A couple weeks ago I grew tired of protecting baby mango trees from frost and of watching more leaves on my banana plants brown due to cold nights. This has been a persistently chilly and rainy winter for us in Southern California.
At my house, only once did we go a full week between rains in February, and the rainfall total for the month was 10.8 inches. That’s more than we got all last winter. The average temperature for February was about five degrees below normal in most of Southern California.
It turns the mind to warmer places. And it might make you envy those who do their gardening in the tropics.
Warm Oaxaca
I flew south and spent the first week of March in Oaxaca, Mexico. My friends and I would wake in the dark, before sunrise, drink coffee and discern the day’s waves in the predawn light from our balcony.
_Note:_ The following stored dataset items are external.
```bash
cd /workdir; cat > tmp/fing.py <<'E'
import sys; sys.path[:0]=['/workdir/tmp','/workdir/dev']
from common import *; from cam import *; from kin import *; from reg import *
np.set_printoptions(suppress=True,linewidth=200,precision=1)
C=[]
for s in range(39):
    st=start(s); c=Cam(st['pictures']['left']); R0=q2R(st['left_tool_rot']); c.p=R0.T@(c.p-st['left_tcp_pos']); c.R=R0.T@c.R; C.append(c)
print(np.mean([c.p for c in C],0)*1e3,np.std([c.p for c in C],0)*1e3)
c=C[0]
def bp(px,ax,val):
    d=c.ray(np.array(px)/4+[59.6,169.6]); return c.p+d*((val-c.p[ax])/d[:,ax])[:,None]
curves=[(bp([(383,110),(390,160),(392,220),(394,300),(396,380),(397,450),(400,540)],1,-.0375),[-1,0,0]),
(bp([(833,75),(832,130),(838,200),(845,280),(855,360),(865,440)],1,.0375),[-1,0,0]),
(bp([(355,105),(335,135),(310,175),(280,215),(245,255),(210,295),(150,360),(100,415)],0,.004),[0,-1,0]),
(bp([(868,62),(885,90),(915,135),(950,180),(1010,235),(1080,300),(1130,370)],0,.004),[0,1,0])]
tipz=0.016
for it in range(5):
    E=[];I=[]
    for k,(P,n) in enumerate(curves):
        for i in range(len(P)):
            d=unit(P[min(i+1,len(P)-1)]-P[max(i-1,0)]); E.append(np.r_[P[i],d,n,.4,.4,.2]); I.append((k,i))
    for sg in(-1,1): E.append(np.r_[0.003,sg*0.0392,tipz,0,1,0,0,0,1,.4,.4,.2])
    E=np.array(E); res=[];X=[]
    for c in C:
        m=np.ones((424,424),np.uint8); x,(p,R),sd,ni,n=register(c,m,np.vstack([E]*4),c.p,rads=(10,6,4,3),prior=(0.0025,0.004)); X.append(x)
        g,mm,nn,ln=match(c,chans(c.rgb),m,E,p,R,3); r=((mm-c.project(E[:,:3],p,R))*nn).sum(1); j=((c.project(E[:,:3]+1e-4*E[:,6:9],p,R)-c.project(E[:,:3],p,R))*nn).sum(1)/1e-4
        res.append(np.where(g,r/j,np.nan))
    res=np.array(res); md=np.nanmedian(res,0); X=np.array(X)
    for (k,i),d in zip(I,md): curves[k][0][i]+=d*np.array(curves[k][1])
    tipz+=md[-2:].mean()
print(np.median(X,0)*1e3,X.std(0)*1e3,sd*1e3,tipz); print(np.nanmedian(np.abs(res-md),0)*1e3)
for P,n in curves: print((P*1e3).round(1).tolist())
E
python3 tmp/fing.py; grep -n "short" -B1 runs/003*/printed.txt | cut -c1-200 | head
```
This was not a gardening trip but a surfing trip rather.
Nevertheless, the climate and plants around me captured my mind as much as any wave.
Many mornings, we surfed at the mouth of the Colotepec River, after which we walked to Betty’s place, a homestead that also acted as a restaurant. As Betty began cooking whatever we ordered — fish or huevos rancheros or sopes — I wandered her property.
There were cattle and chickens and beautiful fruit trees: 50-foot tall mangos, coconut palms, bananas, papayas, sapodillas, pineapple, citrus, and others I didn’t recognize.
If I lived and gardened here, I thought, this is the kind of Eden I would create.
Can’t grow it all
Later in the week, I began to notice the prices paid for being able to grow mango trees the size of apartment buildings and bananas as easily as weeds.
We visited the market in Puerto Escondido, a roofed conglomeration of stalls where people displayed everything from sides of beef to jewelry to shoes to flowers to fruit. I was eager to sample locally grown items.
We bought some finger-sized bananas, we bought a couple different types of mangos, we bought a sapodilla, and we bought cashews the way they come off the tree: with the reddish fruit and nut husk together.
But after browsing the offerings of a dozen fruit and vegetable stalls, I became aware of the local growers’ limitations.
The oranges on offer were all ugly. Without cold nights, the peels never turn a uniform and brilliant orange like they do in California. They also never build a full flavor like oranges do back home.
There were apples in a couple stalls, but in such a warm climate they only grow a couple varieties. Here I saw Golden Delicious and Red Delicious apples grown somewhere in Mexico. Beside them were Granny Smith apples imported from up in Washington.
I compared this to what we can grow at home in Southern California. No cashews, no sapodillas. Bananas and mangos? Yeah, but not as well, and definitely not as easily. Mango trees grew in abandoned lots, uncared for yet still laden with fruit.
Then again, oranges are easy to grow back home, and they taste better. Apples too. Peaches and plums. Blueberries, grapes. We can also grow some things they can’t near the beach in Oaxaca, or at least they can’t as easily or as well. So maybe the grass isn’t greener here.
Would you like to garden in the tropics?
When we woke for coffee in the early morning and the temperature was 75, that was the coolest hour — not just of the day, but of the entire year. This is how low the thermometer drops just before sunrise in winter. This is the coolest hour of the whole year: 75 degrees.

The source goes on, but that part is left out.